Una pastorale per le Aree interne

Cammin facendo, si è andata inoltre manifestando in maniera crescente l’esigenza di mettere a fuoco la questione anche da un punto di vista più strettamente pastorale, poiché le aree interne si trovano a fronteggiare problemi del tutto diversi da quelli con cui sono chiamate invece a misurarsi le aree urbane o metropolitane o turistiche: molti piani pastorali disegnati a livello nazionale, in realtà, sono più tagliati per una dimensione cittadina che non per le zone dell’entroterra (ad esempio, si discute spesso dell’impiego nella pastorale catechistica dei mezzi audiovisivi quando in simili realtà mancano i bambini, dell’utilizzo di Internet quando nei piccoli paesi si fatica ad avere la rete WiFi, di pastorale familiare quando il più delle volte le giovani famiglie sono una vera e propria rarità…).

È per questo che ogni anno (nell’estate 2024 si era già al quarto appuntamento), decine di vescovi (quest’anno erano oltre trenta, provenienti da tredici diverse Regioni italiane, dal Piemonte fino alla Calabria, Sicilia e Sardegna, con la partecipazione dei vertici della CEI, vale a dire del Cardinale Presidente, Matteo Zuppi, e del Segretario Generale, Giuseppe Baturi) si ritrovano per due giorni a Benevento al fine di avviare un confronto con l’obiettivo, se non di enucleare una pastorale per le aree interne, almeno di abbozzarne qualche linea.

Certo, in queste zone – e soprattutto al sud – sembra avere ancora una forte presa la religiosità popolare con le sue tradizioni e i suoi riti che, in molte circostanze, finiscono per prescindere da un vissuto di fede: ci si deve dunque domandare come valorizzare l’esistente, purificando evidenti anomalie ed evitando, al tempo stesso, di gettare quanto vi è di buono assieme all’acqua sporca. Ugualmente complessa da affrontare è la possibilità di vedere nei flussi migratori, sempre più frequenti, un sostegno per i molti paesi oggi soggetti a un decremento progressivo della popolazione, dato che una simile evenienza pone il problema di pensare una pastorale attenta alle relazioni ecumeniche e interreligiose che, allo stato attuale, è in gran parte ancora sulla carta.

“Un mondo a parte”

Mi avvio a chiudere tornando, ancora una volta al bel film di Milani, il cui grido di battaglia è «La montagna lo fa», cambia cioè persone e cose (anche se non sempre, sia detto per onestà, le migliora). Trasferitosi nella piccola scuola di montagna di Rupe, il maestro elementare Michele si trova davanti pochi alunni – una pluriclasse con prima, terza e quinta elementare – in una scuola che rischia di chiudere i battenti e per mancanza d’iscritti e per la tragica lotta scatenatasi tra poveri pure accumunati dal medesimo destino, cancro pervasivo che spinge a dividere le forze piuttosto che ad unirle: a minacciare la scuola di Rupe sono infatti anche le mire del preside dell’istituto comprensivo e, soprattutto, del sindaco del paese vicino di poco più grande, il quale non esita a ricorrere a colpi bassi pur di raggiungere il proprio obiettivo. Si tratta allora di salvare la scuola da un possibile accorpamento, al fine di evitare che il paese faccia la fine di Sperone, un altro piccolo agglomerato di case abbandonato da tutti i suoi abitanti dopo che la scuola era stata chiusa.

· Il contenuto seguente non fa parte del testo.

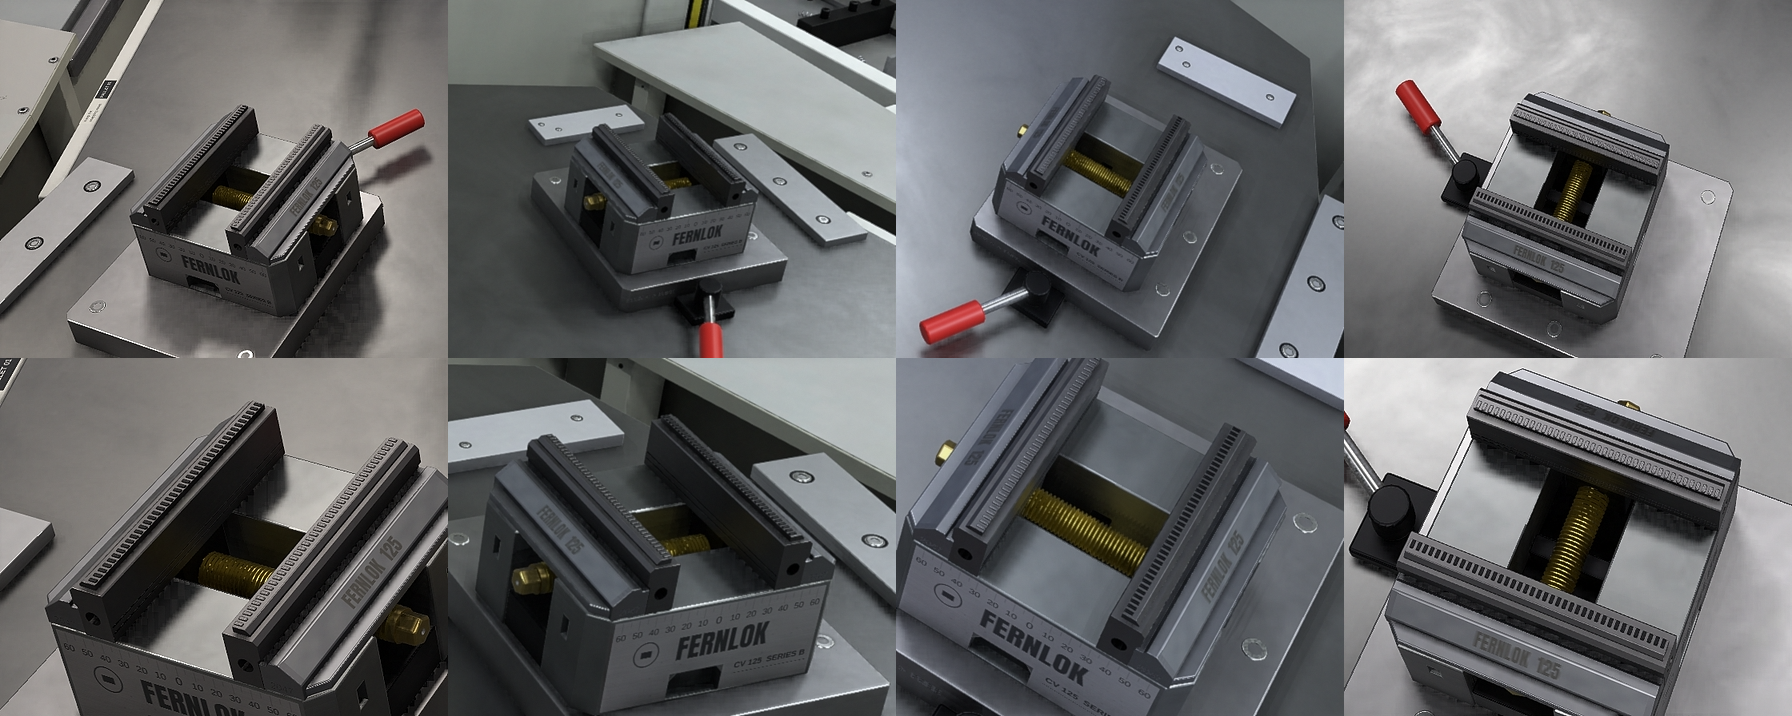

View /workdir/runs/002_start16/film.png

Il vero male da combattere è tuttavia la rassegnazione, «che si mangia a morsi, come la scamorza», e la frammentazione, generata da piccole invidie e dal comportamento rinunciatario dei più, che spinge perfino a desiderare il fallimento di chi vorrebbe invece reagire: «E così sono tutti contenti. Tutti perdenti, tutti contenti», dice la vicepreside Agnese a Michele nel commentare la decisione di Duilio, un giovane che ha invece deciso di restare motivando la sua scelta con una semplice affermazione difficile da contrastare: «Perché io qua sto bene mae’! Perché devo andare via da casa mia?».

L’impresa nella quale si coalizzano tutti (personale scolastico, istituzioni e paesani), sarà perciò quella di salvare la scuola aggregando ai pochi alunni del posto bimbi ucraini e nordafricani (quest’ultimi ormai di seconda generazione, pienamente padroni del dialetto locale). «La montagna lo fa»! E in effetti a Rupe Michele diventa un altro: da idealista con i piedi per aria, decontestualizzato (capace di citare ai genitori di Duilio, contrariati dalla decisione del figlio, concetti sulla «restanza» tratti dal libro di Vito Teti), si trasforma in una persona sicura di sé, decisa a tutto pur di raggiungere l’obiettivo.

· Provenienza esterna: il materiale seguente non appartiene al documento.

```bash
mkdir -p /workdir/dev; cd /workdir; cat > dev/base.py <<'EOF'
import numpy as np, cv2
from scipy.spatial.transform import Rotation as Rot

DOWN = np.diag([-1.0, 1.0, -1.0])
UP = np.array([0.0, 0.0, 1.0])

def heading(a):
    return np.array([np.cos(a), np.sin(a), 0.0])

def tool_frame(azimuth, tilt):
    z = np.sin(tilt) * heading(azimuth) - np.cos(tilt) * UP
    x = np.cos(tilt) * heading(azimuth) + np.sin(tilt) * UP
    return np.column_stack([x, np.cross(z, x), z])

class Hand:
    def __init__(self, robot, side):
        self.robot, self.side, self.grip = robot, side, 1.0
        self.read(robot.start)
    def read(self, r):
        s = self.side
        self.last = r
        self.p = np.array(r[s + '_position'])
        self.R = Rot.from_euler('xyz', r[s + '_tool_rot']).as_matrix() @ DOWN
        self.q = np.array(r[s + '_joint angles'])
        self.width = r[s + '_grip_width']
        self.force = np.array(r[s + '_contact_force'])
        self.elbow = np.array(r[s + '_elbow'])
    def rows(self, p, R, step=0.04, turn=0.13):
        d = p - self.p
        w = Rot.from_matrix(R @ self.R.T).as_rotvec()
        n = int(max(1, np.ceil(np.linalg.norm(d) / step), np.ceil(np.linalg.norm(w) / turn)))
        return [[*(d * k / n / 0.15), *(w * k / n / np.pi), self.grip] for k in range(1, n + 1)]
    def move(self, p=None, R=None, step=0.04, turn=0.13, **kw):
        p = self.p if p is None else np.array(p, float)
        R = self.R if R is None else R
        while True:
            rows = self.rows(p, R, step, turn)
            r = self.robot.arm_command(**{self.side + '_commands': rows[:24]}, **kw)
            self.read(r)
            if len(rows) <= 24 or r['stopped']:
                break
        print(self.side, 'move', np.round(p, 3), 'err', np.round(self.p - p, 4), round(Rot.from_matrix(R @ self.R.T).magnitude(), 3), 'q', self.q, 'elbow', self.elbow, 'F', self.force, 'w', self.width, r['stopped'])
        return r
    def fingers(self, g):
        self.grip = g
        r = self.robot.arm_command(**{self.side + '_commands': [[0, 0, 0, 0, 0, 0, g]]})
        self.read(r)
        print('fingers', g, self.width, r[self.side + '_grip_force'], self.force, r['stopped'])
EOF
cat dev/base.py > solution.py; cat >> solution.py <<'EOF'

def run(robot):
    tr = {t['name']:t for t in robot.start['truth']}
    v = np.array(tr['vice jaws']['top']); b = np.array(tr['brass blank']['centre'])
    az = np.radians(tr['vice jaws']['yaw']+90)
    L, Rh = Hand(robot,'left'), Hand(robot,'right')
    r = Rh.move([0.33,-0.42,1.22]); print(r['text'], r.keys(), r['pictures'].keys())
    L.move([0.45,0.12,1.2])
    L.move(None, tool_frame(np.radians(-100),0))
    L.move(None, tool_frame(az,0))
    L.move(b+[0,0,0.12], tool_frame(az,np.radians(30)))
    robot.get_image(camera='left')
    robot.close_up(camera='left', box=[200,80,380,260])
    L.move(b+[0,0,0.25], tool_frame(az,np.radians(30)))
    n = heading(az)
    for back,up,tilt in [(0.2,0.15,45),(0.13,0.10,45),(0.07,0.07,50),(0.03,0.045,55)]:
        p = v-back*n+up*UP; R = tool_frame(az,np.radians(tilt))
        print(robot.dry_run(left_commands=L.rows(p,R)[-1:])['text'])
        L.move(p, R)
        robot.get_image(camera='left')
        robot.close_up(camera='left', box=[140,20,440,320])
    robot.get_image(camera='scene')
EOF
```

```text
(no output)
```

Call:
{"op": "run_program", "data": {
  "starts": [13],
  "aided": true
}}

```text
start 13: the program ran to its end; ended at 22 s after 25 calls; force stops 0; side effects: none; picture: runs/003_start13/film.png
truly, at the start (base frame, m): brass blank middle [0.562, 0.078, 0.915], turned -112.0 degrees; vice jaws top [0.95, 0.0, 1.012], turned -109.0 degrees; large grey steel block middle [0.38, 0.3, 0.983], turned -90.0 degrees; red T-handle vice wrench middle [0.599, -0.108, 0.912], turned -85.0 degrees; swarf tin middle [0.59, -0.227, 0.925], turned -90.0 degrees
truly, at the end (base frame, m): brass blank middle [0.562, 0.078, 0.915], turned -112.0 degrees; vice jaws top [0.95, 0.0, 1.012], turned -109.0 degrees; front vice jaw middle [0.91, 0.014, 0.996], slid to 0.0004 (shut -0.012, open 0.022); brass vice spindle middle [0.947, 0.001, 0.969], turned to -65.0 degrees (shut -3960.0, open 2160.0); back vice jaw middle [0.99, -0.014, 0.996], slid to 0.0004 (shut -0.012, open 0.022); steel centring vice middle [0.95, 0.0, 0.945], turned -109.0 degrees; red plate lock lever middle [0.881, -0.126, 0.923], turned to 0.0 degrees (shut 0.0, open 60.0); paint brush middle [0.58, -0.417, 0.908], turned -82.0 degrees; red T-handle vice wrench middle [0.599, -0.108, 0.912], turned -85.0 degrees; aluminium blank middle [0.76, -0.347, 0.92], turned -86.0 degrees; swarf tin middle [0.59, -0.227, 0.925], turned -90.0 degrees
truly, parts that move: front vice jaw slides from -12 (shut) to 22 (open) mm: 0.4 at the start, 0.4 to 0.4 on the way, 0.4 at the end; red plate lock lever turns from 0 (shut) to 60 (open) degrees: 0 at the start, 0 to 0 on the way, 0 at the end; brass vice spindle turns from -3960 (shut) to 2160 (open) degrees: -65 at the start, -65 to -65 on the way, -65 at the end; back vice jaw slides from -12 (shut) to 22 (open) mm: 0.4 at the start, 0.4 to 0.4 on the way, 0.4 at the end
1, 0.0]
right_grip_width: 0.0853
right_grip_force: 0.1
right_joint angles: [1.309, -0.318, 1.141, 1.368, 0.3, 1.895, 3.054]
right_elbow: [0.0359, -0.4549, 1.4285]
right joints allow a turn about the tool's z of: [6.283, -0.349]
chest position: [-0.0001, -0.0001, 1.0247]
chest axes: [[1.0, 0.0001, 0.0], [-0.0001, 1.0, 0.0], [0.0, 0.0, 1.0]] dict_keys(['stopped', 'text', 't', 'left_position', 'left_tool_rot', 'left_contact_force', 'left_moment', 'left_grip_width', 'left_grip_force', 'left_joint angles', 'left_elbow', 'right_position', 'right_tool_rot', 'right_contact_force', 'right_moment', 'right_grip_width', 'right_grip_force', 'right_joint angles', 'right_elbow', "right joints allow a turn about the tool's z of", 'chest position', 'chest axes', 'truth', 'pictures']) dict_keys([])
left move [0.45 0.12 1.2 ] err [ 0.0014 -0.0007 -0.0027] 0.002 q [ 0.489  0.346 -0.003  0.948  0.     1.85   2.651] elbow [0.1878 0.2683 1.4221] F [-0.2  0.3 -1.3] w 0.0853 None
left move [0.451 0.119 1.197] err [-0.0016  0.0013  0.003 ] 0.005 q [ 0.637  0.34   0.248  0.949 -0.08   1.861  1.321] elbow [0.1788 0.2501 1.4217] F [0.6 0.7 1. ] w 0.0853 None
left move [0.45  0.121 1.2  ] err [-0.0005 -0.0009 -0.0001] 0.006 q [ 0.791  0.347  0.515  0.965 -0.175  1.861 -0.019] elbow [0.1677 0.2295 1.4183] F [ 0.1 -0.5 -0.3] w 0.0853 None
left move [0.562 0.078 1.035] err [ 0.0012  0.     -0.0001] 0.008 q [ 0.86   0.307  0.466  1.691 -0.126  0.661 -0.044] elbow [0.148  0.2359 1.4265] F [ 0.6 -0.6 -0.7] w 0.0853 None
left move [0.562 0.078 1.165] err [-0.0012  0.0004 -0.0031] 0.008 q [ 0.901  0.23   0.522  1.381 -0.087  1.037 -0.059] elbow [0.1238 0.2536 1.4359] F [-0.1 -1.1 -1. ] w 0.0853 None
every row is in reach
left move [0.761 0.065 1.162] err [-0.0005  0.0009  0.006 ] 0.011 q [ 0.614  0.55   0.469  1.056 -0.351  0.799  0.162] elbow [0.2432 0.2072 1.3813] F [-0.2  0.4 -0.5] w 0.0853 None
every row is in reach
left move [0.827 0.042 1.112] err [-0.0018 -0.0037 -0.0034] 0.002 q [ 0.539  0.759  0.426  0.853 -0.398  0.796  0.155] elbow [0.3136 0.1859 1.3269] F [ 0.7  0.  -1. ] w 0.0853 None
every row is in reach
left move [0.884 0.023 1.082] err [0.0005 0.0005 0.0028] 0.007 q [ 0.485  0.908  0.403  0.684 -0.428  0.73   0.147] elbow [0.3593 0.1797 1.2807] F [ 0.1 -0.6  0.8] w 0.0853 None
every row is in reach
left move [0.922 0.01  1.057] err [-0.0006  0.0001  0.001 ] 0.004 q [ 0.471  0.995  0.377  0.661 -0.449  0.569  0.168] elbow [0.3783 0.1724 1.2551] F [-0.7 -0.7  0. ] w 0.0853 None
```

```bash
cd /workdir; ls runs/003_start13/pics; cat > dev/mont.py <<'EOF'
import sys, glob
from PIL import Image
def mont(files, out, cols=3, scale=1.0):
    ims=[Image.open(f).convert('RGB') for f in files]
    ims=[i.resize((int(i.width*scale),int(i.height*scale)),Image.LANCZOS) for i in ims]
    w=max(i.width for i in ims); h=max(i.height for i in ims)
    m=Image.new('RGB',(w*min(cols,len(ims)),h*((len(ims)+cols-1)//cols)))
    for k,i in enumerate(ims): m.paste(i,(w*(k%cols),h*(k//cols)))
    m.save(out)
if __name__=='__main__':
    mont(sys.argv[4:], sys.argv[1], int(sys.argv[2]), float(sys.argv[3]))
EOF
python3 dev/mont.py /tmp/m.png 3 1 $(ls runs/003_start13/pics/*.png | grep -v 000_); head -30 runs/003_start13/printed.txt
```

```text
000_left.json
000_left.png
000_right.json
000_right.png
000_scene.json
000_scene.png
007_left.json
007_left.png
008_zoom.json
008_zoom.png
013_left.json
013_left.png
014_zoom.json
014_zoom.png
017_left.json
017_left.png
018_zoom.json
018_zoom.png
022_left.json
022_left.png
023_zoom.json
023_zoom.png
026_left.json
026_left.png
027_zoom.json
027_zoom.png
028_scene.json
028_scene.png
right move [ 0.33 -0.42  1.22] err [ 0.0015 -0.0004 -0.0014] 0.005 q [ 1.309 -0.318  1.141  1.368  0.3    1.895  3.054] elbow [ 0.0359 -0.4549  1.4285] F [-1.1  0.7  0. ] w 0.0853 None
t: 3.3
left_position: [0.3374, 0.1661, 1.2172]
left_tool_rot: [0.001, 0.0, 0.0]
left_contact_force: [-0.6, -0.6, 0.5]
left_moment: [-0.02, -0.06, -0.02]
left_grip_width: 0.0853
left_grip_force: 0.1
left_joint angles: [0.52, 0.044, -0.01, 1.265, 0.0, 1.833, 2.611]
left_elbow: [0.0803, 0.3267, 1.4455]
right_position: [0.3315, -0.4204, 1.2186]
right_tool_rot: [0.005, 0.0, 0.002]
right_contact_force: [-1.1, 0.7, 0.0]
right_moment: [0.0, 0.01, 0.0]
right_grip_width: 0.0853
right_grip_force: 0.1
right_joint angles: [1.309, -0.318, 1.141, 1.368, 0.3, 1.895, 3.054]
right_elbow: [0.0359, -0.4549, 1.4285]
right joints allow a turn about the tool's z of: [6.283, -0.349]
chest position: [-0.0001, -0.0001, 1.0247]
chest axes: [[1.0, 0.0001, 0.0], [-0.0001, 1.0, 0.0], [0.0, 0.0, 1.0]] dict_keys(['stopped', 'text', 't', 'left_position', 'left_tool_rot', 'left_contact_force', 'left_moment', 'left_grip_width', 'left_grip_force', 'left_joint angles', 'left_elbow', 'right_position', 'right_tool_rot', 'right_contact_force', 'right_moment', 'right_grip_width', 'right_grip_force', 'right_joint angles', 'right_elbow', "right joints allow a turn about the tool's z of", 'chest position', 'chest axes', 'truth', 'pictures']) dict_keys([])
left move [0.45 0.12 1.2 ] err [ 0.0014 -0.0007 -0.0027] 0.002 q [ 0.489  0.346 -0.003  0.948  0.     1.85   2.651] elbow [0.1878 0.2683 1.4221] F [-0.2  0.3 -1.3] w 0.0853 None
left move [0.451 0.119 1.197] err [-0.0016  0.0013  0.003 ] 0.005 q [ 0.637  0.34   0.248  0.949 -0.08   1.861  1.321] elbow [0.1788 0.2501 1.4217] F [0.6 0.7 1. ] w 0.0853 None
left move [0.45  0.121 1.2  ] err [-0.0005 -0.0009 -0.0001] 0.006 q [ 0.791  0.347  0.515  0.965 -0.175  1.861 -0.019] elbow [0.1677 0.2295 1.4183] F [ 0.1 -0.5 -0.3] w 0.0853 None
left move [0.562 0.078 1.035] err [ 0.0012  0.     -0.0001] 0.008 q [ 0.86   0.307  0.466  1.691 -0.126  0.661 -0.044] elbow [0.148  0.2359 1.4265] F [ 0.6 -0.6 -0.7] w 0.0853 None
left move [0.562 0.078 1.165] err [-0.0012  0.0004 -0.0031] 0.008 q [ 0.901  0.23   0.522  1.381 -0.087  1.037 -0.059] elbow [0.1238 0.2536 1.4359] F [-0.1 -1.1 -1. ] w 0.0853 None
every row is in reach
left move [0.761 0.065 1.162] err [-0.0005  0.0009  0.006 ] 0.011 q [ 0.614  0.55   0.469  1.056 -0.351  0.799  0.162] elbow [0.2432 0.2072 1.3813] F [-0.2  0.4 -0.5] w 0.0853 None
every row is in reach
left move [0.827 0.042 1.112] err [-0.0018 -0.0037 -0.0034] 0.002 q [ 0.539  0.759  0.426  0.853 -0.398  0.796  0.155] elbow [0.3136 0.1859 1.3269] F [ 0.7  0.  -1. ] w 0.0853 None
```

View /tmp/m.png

Il film è ben condotto, anche se con qualche caduta, e gli attori si rivelano all’altezza della situazione, non solo per la bellissima prova offerta da Antonio Albanese (il maestro Michele) e Virginia Raffaele (la vicepreside Agnese), ma anche da tutti quegli interpreti non professionisti, piccoli e grandi, che arricchiscono il quadro, a volte traendo spunto da storie reali, come quella di Duilio, il quale – proprio come nel film – ha davvero messo su un’azienda agricola che produce cereali («I primi cinque chili di lenticchie te li compro io», gli promette Agnese, che l’incoraggia nell’impresa). La stessa parlata dialettale, libera da fronzoli e pudori, va dritta al cuore dei ragionamenti e delle cose. Con Un mondo a parte, Milani mette così il dito sulla piaga, trattando questioni che dovremo affrontare anche noi, rimboccandoci le maniche tutti insieme.

Una parola per concludere

C’è bisogno d’intelligenza politica e d’intelligenza pastorale per ravvivare luoghi in cui la vita rischia di finire e dove – paradossalmente – essa può invece assumere una qualità superiore: perché i giovani che lasciano i loro paesi per i grandi centri, non vanno certo ad abitare a piazza Navona a Roma o nella zona centrale e più chic di Milano; vanno, essenzialmente, a infoltire l’anonimato delle periferie. È dunque qui, nelle Aree interne, dove la vita non vuole morire, che si gioca il futuro della nazione. Da allora, da quel maggio 2019, quando i vescovi – intervenendo sulla questione – ruppero un silenzio che era divenuto assordante, il tema è divenuto ormai quasi di moda. C’è da augurarsi che esso assuma la sua centralità anche nell’agenda del governo e la questione venga finalmente affrontata con rigore, intelligenza e, soprattutto, con una progettualità a lungo raggio.